Humans, by nature, seem to have an urge to explain what goes on around them. It is this urge that lead to questions in metaphysics, which eventually turned to natural philosophy and then fragemented to its present day avatars of the various natural and social sciences and the humanities.
Some parts of our experience have turned out to be not very hard to explain — physics was thought finished until Einstein came along, and anyways most of relativity and quantum mechanics are not part of our everyday experience. Chemistry also seems quite well established. Biology is where we start feeling uncomfortable, since evolution by its very nature ensures that we can never know all the facts ever. Even understanding the physics of cells in their entirety has proved to be a challenge to this day. Maybe eventually we’ll get there, but it does not seem it will be as easy or the theory will be as clean as classical mechanics or thermodynamics.
The place we get even more uncomfortable is when we start studying human beings. One of the problems is that if we consider the human being as a box, the things external to the box cannot be left out during analysis. An electron will work in the same way here or in Mars, but humans (indeed, most living beings) are relational entities, and our behavior is dependent on things related to us, human and non-human, material and non-material (like emotions). Due to the fact that we have a memory and try to predict the future, some relations are with entities not even present at this very moment. Thus, it is not simply about data, but the context surrounding the data which matters when studying people or life in general. This is what we mean when we say that we lead meaningful lives.

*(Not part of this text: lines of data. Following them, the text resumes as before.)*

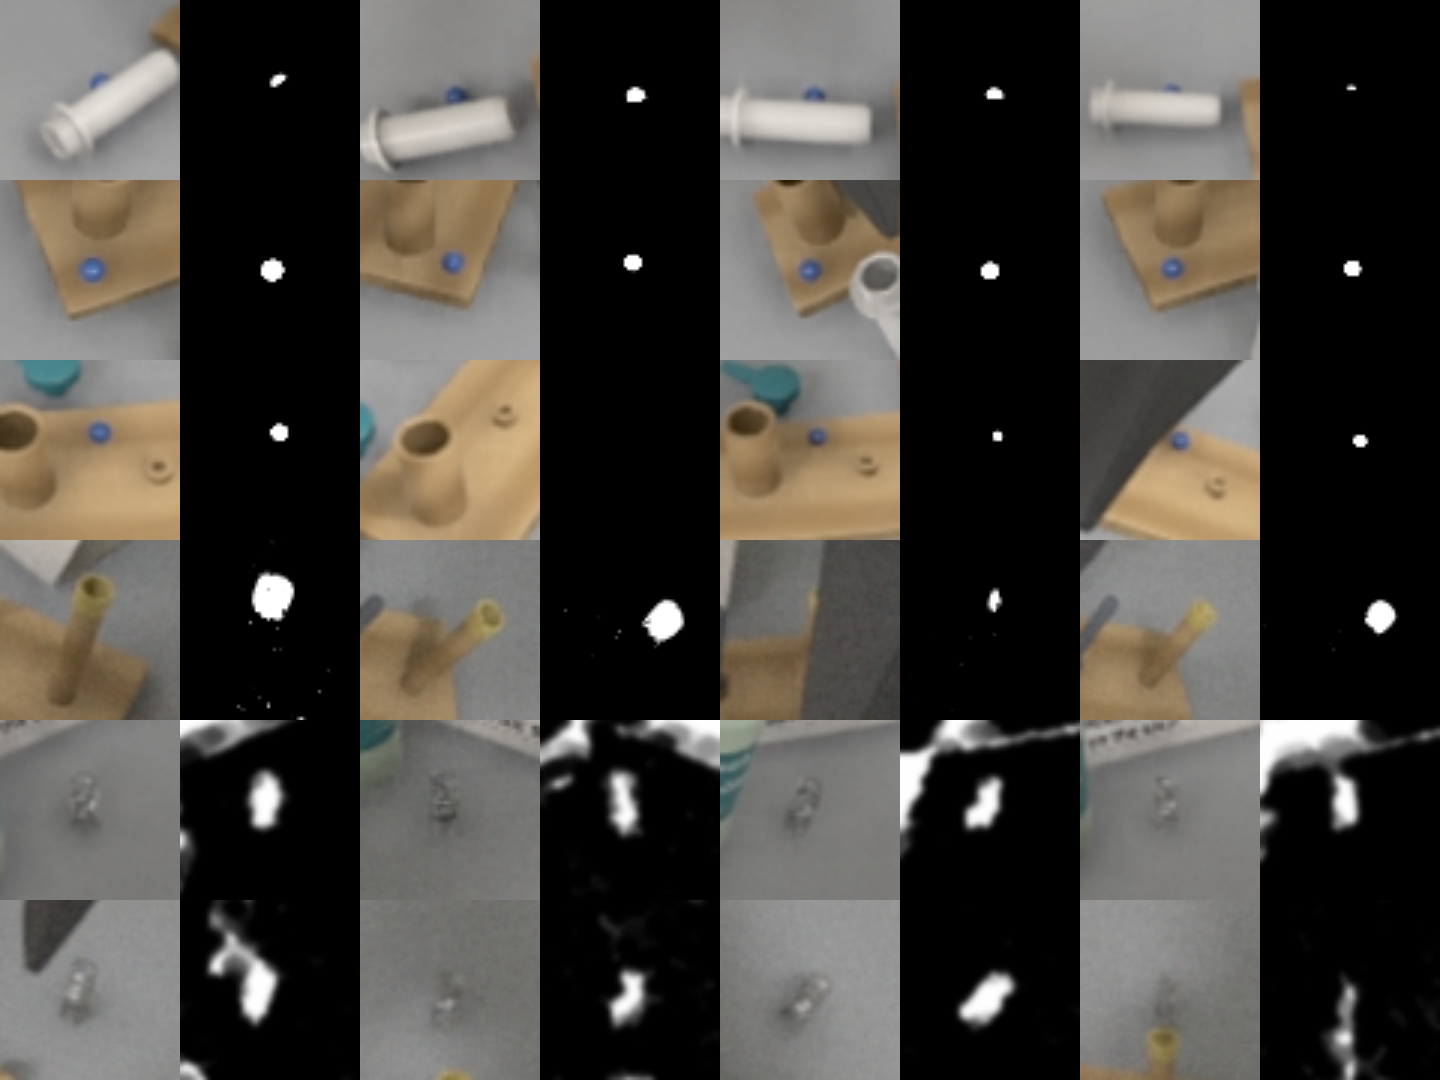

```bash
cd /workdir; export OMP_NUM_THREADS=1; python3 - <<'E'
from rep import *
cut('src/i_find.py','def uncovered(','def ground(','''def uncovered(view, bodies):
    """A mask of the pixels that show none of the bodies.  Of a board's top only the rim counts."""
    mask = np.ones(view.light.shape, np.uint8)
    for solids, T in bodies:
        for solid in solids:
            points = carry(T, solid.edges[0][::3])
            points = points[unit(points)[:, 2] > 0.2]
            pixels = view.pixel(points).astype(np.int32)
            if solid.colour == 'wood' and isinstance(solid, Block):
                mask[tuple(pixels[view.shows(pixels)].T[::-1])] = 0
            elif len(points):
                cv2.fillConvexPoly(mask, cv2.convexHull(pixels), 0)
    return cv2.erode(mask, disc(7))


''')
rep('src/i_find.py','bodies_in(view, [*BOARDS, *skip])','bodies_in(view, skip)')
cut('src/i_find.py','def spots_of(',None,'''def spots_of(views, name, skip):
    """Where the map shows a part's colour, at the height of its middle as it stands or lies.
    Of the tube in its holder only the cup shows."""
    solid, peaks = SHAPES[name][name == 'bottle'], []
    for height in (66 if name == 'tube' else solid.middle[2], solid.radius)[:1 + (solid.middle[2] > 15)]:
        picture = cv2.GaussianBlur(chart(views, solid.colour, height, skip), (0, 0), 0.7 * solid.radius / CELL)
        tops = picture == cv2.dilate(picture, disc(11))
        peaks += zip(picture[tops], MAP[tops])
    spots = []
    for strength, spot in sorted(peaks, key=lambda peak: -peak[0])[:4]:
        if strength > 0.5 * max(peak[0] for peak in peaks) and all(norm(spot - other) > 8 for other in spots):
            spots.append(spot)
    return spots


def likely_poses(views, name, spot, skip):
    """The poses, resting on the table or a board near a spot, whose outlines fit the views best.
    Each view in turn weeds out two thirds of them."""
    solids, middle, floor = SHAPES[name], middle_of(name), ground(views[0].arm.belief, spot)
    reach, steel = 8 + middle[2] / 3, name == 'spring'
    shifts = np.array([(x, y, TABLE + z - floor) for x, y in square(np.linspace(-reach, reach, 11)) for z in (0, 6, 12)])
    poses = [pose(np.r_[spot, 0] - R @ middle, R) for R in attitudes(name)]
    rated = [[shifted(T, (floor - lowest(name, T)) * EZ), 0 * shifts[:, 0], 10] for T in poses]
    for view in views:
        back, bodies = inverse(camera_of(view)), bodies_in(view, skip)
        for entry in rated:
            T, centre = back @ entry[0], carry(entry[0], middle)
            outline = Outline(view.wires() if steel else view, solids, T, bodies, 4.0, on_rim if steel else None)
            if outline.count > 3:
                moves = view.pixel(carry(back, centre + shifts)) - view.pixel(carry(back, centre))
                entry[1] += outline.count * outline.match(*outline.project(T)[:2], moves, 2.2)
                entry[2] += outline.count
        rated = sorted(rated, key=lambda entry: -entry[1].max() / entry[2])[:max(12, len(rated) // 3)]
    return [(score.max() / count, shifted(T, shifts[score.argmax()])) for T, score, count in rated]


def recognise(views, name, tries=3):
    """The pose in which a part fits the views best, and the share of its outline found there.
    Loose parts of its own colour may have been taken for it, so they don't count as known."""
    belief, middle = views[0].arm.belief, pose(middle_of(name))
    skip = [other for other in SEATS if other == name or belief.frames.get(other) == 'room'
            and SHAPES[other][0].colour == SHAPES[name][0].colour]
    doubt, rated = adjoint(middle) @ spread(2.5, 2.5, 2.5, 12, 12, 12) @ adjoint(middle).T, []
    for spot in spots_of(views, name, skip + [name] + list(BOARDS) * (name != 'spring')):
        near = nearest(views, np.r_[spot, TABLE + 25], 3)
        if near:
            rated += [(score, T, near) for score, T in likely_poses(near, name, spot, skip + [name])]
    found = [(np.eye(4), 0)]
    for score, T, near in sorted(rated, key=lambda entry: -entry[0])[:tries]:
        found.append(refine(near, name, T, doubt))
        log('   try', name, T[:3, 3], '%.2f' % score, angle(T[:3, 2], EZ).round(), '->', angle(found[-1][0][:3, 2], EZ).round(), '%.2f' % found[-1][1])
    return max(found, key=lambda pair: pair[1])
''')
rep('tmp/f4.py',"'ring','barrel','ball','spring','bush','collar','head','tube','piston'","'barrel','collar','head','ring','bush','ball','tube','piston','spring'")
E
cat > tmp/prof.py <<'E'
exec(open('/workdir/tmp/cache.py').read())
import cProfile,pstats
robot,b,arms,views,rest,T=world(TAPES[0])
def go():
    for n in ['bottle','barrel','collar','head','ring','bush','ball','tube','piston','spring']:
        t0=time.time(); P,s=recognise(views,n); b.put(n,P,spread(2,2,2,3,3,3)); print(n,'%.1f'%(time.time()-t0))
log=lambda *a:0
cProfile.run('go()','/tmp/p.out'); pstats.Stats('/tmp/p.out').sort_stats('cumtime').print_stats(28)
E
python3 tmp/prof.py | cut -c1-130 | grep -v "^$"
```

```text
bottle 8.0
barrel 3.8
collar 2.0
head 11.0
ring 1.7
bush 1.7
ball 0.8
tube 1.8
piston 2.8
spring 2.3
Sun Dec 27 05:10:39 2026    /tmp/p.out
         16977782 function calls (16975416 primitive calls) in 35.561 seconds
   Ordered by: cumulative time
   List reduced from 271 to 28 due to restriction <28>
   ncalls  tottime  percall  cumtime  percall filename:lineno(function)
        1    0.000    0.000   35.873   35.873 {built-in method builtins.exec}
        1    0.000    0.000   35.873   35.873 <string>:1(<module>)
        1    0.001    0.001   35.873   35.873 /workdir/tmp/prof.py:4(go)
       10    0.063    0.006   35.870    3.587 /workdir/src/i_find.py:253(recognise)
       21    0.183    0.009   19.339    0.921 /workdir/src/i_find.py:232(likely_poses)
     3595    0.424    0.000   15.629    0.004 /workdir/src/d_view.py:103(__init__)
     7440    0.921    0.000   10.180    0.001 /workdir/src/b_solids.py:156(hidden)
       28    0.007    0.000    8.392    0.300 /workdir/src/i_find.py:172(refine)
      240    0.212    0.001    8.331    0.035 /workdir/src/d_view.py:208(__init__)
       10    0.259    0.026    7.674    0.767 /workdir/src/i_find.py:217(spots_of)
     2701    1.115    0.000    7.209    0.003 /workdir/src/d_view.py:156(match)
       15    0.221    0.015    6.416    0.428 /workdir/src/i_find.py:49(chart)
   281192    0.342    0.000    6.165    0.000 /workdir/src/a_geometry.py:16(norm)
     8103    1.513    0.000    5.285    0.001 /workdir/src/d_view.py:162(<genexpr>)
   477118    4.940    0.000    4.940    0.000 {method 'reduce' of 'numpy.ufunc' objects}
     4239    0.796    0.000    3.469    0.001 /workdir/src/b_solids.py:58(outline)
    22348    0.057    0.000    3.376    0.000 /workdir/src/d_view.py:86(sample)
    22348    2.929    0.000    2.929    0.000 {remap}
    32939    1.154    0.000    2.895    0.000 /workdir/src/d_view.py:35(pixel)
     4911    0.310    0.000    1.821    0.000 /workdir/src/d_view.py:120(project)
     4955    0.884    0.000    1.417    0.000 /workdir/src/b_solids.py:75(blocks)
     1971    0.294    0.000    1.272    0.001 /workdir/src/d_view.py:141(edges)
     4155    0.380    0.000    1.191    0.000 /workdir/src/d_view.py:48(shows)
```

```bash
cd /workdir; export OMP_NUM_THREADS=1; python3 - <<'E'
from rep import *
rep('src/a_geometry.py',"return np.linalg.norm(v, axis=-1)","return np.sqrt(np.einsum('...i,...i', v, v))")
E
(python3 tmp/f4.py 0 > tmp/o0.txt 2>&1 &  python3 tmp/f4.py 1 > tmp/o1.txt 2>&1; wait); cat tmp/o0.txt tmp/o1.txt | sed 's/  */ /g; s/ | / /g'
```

The normal road that any human explanatory endeavour takes is to observe something, make a hypothesis about what the underlying phenomenon could be, see if it explains observations and the iterate this process. So, if I take a one kg stone and throw it many times and see how fast travels, maybe I can come up with . Maybe from this somehow I can figure out Newton’s laws as being sufficient to describe it. Newton’s laws don’t exist outside your head — they are simply how you explain what is happening. To paraphrase my professor, the stone does not follow any laws, you laws explain well enough to you what is happening to the stone.
Mathematically, one can think of this as an inversion problem — you are given certain obervables , and you have to figure out what is. All inversion problems have two issues — you do not have sufficient s observed to make any conclusions, which is easily rectified, or the function is not one-one and onto, i.e, there does not exist a unique inverse. Thus we come to a situation where . Very often in the social sciences, this will be the case — any behavior that you observe can have a large variety of possible explanations. The way you would solve this problem if it was mathematically posed was to put constraints on the behavior of — it cannot do this, it cannot go there, etc., and gradually eliminate the possibilities. The way this is done in the social sciences is to invoke a ‘framework’. For example, an economist believes that we are homo economicus, and suddenly greed is the only motivator for most human actions. Similarly, a Marxist historian believes that all history is the war between classes (which comes from Hegel) and classes are formed mainly due to economic processes (which was Marx’s contribution). Again, a lot of alternative explanations are rubbished, and a smooth (if somewhat long and tedious) explanation comes out.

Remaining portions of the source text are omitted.